Варя, прижимая ладонь к ноющему виску, искоса посмотрела на Фандорина. Тот имел вид совершенно невозмутимый, однако скулы едва заметно (кроме Вари никто, пожалуй, и не разглядел бы) порозовели — видно, слова шефа задели его за живое.
— Итак, господа, что мы имеем? Мы имеем беспрецедентный в мировой истории конфуз. Секретной частью Западного отряда, главного из соединений всей Дунайской армии, руководил изменник.
— Это можно считать установленным, ваше высокопревосходительство? — робко спросил старший из жандармских офицеров.
— Судите сами, майор. Ну, то что Казанзаки по происхождению грек, а среди греков много турецких агентов, это еще, разумеется, не доказательство. Но вспомните, что в записях Лукана фигурирует загадочный J. Теперь понятно, что это за J такой — «жандарм».
— Но слово «жандарм» пишется через G — gendarme, — не унимался седоусый майор.
— Это по-французски gendarme, a по-румынски пишется jandarm, — снисходительно разъяснило высокое начальство. — Казанзаки — вот кто дергал румынского полковника за ниточки. Далее. Кто кинулся сопровождать Зурова, следовавшего с донесением, от которого зависела судьба сражения, а возможно, и всей войны? Казанзаки. Далее. Чьим кинжалом убит Зуров? Вашего начальника. Далее. А что, собственно, далее? Не сумев извлечь застрявший в лопаточной кости клинок, убийца понял, что ему не удастся снять с себя подозрение, и застрелился. Между прочим, в барабане его револьвера не хватает как раз двух пуль.
— Но вражеский шпион не стал бы себя убивать, а попытался бы скрыться, — все так же несмело вставил майор.

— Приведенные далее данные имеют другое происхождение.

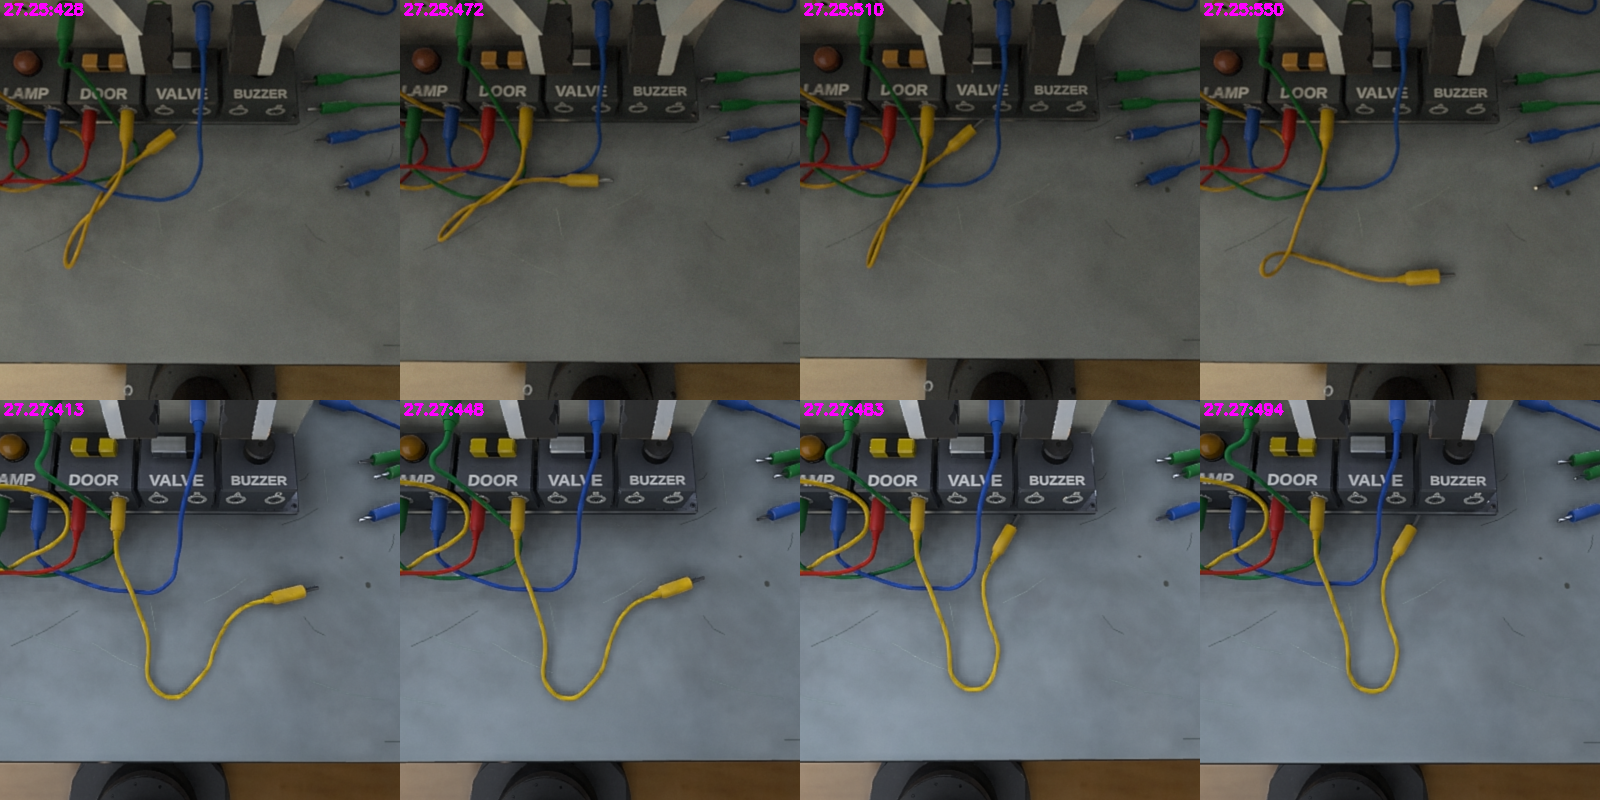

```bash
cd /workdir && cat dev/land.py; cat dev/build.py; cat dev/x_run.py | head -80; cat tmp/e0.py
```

— Куда, позвольте узнать? Линию огня ему было не пересечь, а в наших тылах на него с сегодняшнего дня объявили бы розыск. У болгар ему бы не спрятаться, до турок не добраться. Лучше пуля, чем виселица — тут он рассудил верно. Кроме того, Казанзаки не шпион, а именно изменник. Новгородцев, — обернулся генерал к адъютанту, — где письмо?
Тот достал из папки сложенный вчетверо белоснежный листок.
— Обнаружено в кармане у самоубийцы, — пояснил Мизинов. — Читайте вслух, Новгородцев.
Адъютант с сомнением покосился на Варю.
— Читайте, читайте, — поторопил его генерал. — У нас тут не институт благородных девиц, а госпожа Суворова — член следственной группы.